Auffällig an den Zahlen ist, dass der Ausstoß des Klimagases im Verkehrsbereich sogar angestiegen ist. Hier gab es 2018 einen Zuwachs um 1,4 Prozent gegenüber 2017. Der CO2-Ausstoß stieg hier von 4.641.000 auf 4.706.000 Tonnen.

Schifffahrt konnte ihren Ausstoß reduzieren.

Verantwortlich dafür waren der Luftverkehr mit einem Zuwachs von 91.000 auf 1.019.000 Tonnen und der Schienenverkehr mit einem Plus von 18.000 auf 258.000 Tonnen. Der aus dem Straßenverkehr stammende Ausstoß sank zwar leicht von 3.333.000 auf 3.298.000 Tonnen.

Der Rückgang blieb mit diesen 1,05 Prozent allerdings gering, zu gering jedenfalls, um die deutlichen Zuwächse in anderen Verkehrsbereichen auszugleichen. Die Schifffahrt konnte ihren Ausstoß laut der Statistik im Jahr 2018 um 7000 auf 133.000 Tonnen CO2 reduzieren.

Hamburgs Industrie erbrachte größte Reduktion

Die größte Reduktion hat gemäß der neuen Bilanz die Industrie erbracht. Sie senkte ihre Kohlendioxid-Emissionen binnen eines Jahres um 181.000 Tonnen oder fast vier Prozent auf jetzt 4.408.000 Tonnen. Die Belastung durch private Haushalte, Gewerbe, Handel und Dienstleistungen nahm dagegen 2018 leicht zu: Sie stieg um 0,5 Prozent oder 39.000 auf jetzt 7.206.000 Tonnen. Damit ist der in der Statistik gemeinsam ausgewiesene Bereich Privathaushalte, Gewerbe, Handel und Dienstleistungen in Hamburg mit Abstand der größte Emittent von CO2 vor Verkehr und Industrie.

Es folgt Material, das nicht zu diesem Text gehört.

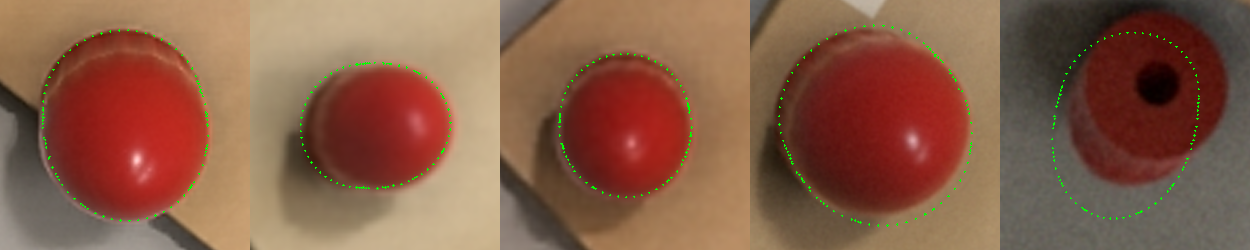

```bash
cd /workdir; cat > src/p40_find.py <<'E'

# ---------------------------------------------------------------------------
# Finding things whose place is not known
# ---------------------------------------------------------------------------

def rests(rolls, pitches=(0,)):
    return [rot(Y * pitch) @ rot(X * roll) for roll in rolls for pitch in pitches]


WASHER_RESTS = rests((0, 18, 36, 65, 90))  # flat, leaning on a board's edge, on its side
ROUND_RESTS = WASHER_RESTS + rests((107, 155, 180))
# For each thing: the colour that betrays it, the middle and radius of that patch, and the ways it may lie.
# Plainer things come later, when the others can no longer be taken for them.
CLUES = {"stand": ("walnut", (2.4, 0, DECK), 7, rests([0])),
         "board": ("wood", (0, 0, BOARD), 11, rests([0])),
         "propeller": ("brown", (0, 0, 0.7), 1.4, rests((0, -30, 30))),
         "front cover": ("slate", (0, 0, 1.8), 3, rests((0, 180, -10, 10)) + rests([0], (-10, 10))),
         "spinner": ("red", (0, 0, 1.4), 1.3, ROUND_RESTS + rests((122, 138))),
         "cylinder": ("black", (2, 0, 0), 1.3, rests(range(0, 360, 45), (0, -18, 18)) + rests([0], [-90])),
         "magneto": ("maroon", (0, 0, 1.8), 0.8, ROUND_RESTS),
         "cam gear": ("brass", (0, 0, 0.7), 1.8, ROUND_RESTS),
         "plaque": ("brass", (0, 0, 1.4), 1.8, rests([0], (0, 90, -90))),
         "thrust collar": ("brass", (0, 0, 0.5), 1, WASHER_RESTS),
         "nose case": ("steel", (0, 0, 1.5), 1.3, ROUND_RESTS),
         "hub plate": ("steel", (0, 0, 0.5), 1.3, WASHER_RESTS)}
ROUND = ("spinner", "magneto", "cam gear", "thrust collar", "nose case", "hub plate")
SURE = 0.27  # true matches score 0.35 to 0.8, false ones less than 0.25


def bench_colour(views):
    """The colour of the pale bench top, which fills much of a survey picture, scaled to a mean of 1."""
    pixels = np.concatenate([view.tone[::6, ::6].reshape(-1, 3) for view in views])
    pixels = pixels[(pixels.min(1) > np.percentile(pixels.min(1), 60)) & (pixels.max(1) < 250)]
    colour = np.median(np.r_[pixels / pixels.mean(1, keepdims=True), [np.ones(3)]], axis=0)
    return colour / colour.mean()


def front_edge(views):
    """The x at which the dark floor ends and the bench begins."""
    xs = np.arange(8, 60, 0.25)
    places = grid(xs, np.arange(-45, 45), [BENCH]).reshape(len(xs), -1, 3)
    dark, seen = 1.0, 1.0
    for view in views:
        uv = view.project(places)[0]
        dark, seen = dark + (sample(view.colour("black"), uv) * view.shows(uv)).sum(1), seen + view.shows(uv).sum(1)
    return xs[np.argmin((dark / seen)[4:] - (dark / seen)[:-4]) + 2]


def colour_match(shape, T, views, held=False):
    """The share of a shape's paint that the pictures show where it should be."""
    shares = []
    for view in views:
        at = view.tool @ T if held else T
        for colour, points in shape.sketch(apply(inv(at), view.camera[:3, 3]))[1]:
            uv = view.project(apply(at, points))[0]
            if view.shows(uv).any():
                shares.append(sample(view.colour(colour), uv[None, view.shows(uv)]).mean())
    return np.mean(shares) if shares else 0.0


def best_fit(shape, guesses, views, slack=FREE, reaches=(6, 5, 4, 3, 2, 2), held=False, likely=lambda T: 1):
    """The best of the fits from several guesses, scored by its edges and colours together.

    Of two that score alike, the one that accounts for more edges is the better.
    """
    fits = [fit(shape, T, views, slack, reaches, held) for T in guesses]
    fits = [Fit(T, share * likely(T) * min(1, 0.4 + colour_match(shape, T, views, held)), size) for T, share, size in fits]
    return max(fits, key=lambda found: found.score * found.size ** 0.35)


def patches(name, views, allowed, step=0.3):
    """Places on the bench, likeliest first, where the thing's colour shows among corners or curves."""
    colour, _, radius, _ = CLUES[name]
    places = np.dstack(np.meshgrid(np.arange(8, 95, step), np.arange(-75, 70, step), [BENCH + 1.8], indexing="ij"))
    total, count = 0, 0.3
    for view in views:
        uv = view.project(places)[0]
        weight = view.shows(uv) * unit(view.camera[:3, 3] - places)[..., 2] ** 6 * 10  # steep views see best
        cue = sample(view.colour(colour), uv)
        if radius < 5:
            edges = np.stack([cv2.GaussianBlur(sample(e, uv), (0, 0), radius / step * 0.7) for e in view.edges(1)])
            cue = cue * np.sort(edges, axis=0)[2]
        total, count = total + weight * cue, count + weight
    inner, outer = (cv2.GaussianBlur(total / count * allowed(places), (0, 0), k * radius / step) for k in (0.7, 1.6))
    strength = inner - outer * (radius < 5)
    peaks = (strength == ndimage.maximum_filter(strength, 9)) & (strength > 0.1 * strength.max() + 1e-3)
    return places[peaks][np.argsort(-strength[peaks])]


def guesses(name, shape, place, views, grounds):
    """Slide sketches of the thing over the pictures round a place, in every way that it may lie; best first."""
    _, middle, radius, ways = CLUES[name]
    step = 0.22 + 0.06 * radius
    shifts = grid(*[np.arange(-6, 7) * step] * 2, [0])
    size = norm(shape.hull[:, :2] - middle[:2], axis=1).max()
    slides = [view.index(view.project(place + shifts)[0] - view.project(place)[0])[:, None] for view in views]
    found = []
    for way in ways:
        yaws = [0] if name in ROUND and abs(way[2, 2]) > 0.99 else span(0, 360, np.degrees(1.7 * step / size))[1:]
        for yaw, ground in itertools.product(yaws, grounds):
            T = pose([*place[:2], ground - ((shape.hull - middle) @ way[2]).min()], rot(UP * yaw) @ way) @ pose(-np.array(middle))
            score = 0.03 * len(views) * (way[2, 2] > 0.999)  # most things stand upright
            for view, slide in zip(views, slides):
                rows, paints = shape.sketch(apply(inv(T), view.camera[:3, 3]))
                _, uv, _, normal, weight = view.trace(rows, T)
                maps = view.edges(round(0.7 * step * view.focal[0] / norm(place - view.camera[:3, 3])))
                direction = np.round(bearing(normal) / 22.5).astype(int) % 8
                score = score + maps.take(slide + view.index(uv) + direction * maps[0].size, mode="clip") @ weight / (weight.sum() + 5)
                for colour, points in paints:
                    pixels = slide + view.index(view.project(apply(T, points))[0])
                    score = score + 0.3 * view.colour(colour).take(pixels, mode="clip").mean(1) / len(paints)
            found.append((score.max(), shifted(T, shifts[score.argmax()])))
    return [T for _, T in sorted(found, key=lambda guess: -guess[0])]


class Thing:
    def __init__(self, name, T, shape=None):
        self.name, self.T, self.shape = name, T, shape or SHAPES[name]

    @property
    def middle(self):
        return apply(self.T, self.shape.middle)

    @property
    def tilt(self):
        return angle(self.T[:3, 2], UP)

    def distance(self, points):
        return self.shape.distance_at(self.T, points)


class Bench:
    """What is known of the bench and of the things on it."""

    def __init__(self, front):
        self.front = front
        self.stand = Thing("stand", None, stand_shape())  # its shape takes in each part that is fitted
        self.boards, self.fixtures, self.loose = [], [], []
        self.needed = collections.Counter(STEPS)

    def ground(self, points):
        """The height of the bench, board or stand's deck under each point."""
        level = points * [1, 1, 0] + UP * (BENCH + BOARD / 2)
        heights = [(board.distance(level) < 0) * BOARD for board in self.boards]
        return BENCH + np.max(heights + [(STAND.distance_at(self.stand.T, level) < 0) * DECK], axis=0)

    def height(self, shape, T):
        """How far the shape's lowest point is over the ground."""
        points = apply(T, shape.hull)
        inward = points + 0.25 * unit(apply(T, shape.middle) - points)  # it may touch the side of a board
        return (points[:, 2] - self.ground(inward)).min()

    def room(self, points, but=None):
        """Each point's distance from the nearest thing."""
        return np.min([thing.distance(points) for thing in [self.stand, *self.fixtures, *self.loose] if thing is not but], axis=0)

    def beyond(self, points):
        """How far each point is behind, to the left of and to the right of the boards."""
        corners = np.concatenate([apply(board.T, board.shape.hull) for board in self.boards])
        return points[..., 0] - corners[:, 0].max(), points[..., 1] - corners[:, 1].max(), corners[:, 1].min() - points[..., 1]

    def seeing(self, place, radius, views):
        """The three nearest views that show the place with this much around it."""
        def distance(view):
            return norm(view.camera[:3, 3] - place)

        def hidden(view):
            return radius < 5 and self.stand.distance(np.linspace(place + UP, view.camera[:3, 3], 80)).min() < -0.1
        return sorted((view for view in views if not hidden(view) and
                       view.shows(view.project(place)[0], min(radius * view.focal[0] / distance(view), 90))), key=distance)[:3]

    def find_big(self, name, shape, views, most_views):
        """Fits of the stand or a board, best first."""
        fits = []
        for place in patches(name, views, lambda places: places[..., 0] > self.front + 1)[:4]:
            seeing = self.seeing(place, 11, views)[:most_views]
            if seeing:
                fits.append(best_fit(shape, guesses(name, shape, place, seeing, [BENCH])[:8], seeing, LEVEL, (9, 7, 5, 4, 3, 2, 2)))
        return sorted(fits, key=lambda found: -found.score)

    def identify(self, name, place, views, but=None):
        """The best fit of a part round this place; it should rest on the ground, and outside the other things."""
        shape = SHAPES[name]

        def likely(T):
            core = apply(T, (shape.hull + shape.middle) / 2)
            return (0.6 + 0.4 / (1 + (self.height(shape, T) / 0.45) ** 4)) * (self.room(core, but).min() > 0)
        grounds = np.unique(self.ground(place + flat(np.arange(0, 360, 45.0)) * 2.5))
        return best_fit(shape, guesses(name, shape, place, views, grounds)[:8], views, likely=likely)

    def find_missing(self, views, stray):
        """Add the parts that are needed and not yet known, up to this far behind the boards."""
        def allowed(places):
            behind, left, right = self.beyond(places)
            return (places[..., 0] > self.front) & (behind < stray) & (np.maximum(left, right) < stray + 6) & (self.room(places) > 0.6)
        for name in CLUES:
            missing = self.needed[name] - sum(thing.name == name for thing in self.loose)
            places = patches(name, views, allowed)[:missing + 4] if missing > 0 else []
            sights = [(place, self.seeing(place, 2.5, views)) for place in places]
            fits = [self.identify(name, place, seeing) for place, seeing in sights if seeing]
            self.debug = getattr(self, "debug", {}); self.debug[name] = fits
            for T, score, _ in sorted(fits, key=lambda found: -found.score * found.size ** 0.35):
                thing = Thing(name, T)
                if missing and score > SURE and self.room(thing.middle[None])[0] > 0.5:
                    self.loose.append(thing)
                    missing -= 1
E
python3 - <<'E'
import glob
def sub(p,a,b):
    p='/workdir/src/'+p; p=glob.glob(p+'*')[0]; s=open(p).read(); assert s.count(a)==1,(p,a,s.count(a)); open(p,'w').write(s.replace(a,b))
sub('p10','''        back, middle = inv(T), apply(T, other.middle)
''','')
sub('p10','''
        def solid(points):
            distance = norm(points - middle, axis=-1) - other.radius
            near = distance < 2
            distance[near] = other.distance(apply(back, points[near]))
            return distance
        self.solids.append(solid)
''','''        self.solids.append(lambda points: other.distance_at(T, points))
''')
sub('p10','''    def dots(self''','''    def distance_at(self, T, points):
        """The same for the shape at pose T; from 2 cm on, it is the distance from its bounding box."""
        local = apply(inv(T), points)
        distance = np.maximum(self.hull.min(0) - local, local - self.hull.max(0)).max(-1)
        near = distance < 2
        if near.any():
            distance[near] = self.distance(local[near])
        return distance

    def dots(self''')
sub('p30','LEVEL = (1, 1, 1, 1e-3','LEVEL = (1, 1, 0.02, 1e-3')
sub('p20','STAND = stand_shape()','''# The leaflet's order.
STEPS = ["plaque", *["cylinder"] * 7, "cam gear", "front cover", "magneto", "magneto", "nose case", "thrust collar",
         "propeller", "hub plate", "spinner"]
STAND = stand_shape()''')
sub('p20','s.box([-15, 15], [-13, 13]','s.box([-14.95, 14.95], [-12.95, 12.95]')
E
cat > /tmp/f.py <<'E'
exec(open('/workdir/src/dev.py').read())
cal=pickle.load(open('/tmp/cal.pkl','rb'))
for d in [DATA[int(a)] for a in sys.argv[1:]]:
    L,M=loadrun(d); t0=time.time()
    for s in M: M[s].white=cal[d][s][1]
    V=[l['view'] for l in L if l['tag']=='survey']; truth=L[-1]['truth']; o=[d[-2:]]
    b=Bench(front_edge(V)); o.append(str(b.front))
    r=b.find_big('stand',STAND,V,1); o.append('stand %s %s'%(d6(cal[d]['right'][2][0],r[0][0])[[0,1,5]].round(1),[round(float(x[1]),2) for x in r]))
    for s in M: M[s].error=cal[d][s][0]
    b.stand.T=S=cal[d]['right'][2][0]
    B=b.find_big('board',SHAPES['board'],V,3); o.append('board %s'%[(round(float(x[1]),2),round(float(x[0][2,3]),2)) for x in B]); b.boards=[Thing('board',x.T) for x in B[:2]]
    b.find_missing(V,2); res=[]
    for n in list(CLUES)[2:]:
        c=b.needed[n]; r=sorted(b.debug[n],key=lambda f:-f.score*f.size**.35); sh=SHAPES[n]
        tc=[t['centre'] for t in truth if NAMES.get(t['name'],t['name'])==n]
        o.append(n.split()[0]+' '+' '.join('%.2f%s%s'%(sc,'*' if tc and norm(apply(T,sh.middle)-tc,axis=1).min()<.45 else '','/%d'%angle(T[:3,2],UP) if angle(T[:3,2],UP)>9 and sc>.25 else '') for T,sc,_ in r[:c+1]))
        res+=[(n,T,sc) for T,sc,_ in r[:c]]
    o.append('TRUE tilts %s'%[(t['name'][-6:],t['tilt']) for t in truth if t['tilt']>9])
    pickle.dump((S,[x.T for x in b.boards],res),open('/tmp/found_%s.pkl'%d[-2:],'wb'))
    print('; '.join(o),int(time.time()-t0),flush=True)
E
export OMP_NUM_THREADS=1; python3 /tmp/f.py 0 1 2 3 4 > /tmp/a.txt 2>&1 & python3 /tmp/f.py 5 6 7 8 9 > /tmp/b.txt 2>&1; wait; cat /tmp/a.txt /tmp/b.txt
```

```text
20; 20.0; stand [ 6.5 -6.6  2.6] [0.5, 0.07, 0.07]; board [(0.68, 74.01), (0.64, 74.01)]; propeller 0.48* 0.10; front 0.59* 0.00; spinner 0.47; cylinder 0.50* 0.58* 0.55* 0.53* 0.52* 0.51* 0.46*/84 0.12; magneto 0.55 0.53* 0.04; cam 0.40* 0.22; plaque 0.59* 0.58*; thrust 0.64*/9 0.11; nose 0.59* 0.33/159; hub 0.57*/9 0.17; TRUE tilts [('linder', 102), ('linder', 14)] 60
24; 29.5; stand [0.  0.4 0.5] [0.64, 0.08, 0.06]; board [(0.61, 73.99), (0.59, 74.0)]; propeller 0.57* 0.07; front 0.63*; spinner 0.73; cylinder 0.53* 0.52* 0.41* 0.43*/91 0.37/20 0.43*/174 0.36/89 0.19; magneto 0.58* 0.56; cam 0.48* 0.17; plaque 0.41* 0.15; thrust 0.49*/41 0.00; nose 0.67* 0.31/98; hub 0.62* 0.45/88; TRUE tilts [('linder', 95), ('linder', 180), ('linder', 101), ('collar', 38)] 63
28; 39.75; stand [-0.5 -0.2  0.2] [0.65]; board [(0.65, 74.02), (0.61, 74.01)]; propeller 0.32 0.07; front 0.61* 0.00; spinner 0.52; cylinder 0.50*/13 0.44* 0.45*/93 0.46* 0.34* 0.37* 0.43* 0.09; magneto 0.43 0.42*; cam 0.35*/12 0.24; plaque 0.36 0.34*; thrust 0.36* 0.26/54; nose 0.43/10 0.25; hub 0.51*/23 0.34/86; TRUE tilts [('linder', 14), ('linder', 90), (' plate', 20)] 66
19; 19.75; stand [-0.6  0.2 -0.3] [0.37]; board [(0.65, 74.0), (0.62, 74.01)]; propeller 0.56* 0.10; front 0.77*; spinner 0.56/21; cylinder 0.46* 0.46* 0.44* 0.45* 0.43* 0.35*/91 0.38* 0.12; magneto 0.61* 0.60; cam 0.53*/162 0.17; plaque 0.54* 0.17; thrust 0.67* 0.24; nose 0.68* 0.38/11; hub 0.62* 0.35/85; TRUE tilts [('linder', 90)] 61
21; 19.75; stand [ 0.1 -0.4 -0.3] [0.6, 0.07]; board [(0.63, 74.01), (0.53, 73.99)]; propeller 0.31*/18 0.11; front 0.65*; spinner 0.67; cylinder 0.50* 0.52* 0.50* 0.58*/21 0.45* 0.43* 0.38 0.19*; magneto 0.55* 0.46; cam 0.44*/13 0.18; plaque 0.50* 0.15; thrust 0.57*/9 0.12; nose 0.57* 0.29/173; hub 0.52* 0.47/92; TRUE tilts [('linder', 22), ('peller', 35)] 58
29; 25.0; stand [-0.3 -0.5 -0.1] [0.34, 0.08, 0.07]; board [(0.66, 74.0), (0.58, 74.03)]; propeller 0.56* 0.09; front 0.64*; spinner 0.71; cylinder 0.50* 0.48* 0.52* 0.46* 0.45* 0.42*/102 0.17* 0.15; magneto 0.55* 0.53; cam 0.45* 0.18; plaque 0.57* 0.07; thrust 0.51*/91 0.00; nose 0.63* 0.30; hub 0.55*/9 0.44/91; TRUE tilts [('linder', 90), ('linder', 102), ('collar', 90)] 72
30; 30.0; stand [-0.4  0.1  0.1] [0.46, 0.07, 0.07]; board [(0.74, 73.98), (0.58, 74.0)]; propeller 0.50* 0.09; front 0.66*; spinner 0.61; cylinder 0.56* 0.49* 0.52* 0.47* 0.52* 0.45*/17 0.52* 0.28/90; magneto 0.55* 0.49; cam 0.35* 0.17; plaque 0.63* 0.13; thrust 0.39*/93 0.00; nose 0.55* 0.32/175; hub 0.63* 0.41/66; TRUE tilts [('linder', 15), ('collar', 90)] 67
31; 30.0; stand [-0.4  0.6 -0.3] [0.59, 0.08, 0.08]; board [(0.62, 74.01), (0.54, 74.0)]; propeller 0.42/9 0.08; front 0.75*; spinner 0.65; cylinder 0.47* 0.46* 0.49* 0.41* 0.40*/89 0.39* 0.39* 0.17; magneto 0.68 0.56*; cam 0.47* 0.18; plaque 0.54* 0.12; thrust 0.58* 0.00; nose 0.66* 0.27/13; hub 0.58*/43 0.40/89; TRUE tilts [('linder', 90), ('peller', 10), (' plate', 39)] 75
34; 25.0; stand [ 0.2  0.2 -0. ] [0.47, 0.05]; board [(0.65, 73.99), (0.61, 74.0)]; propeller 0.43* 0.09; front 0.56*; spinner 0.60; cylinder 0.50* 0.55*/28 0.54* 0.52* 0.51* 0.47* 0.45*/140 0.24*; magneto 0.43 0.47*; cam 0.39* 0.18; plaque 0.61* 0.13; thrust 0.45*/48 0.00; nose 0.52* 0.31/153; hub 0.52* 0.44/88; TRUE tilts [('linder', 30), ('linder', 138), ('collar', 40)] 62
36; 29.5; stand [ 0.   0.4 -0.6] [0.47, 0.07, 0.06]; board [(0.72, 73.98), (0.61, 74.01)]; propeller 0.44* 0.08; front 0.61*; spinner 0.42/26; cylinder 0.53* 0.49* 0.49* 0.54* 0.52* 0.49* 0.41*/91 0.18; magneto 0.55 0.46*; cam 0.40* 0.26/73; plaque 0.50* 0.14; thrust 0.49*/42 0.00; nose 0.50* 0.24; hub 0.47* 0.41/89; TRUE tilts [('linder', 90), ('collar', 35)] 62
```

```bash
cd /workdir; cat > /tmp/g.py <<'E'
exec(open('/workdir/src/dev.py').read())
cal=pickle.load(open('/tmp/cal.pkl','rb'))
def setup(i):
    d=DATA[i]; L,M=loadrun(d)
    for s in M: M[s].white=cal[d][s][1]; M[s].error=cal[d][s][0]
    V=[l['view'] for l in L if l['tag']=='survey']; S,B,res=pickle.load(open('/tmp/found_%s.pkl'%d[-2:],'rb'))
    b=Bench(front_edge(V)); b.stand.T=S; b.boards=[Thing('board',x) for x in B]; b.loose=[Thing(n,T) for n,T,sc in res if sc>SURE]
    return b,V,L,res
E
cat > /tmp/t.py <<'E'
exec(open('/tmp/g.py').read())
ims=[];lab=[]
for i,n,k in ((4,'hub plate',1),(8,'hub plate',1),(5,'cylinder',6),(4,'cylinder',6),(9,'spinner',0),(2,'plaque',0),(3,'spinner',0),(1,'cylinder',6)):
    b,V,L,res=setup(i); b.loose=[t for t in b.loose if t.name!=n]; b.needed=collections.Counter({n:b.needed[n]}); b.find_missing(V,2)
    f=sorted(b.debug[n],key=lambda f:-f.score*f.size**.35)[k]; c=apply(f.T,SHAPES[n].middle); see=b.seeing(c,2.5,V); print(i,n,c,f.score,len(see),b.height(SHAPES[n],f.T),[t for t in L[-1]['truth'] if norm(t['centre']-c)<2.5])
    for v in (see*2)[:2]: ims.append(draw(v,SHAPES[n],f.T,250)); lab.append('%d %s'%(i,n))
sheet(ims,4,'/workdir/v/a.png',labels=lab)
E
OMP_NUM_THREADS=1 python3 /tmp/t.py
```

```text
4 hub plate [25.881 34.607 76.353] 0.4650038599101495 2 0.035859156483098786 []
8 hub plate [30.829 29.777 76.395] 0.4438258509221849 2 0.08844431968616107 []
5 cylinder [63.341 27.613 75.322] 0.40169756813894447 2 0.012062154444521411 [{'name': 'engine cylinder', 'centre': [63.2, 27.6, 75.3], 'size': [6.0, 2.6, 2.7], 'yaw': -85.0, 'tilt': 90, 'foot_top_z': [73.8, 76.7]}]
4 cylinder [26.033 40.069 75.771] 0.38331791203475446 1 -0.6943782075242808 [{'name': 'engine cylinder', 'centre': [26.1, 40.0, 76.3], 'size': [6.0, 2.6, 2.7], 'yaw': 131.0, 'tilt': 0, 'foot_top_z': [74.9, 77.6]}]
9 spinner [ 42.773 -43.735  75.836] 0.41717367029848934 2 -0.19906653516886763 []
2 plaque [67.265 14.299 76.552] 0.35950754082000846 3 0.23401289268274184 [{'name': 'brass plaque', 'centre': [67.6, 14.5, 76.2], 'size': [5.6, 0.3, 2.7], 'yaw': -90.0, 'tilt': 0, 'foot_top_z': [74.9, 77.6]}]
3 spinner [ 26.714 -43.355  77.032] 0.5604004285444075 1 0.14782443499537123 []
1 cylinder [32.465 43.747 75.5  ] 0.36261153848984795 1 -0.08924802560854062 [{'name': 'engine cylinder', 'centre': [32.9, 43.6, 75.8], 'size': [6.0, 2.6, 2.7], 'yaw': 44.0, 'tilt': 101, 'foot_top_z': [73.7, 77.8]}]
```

Für den Umweltverband BUND zeigen die Zahlen, dass Hamburg „erneut den prognostizierten Einsparpfad“ verfehle. „Die Klimapolitik des Senats droht zu scheitern“, sagte BUND-Landesgeschäftsführer Manfred Braasch. „Die CO2-Einsparung bewegt sich im Promillebereich, die Lücke zur erforderlichen Reduktion wird immer größer. Das ist in Anbetracht der Klimakrise eine glatte ,Sechs‘ für die Klimaschutzpolitik des Senates.“ Hamburg droht nach Einschätzung des BUND „an den Herausforderungen der Klimakrise zu scheitern“.

Umweltbehörde: "Methodenwechsel bei der Datenerfassung"

Das im Klimaplan „erst Ende letzten Jahres beschlossene Ziel, bis 2030 mit einem Mix aus Maßnahmen des Bundes (2,9 Millionen Tonnen) und Hamburgs (4,1 Millionen Tonnen) einzusparen, wackelt gewaltig“, so der BUND. Das Jahr 2018 sei im Klimaplan bereits nur für den Hamburger Anteil mit einer Reduktion von 300.000 Tonnen CO2 eingepreist worden.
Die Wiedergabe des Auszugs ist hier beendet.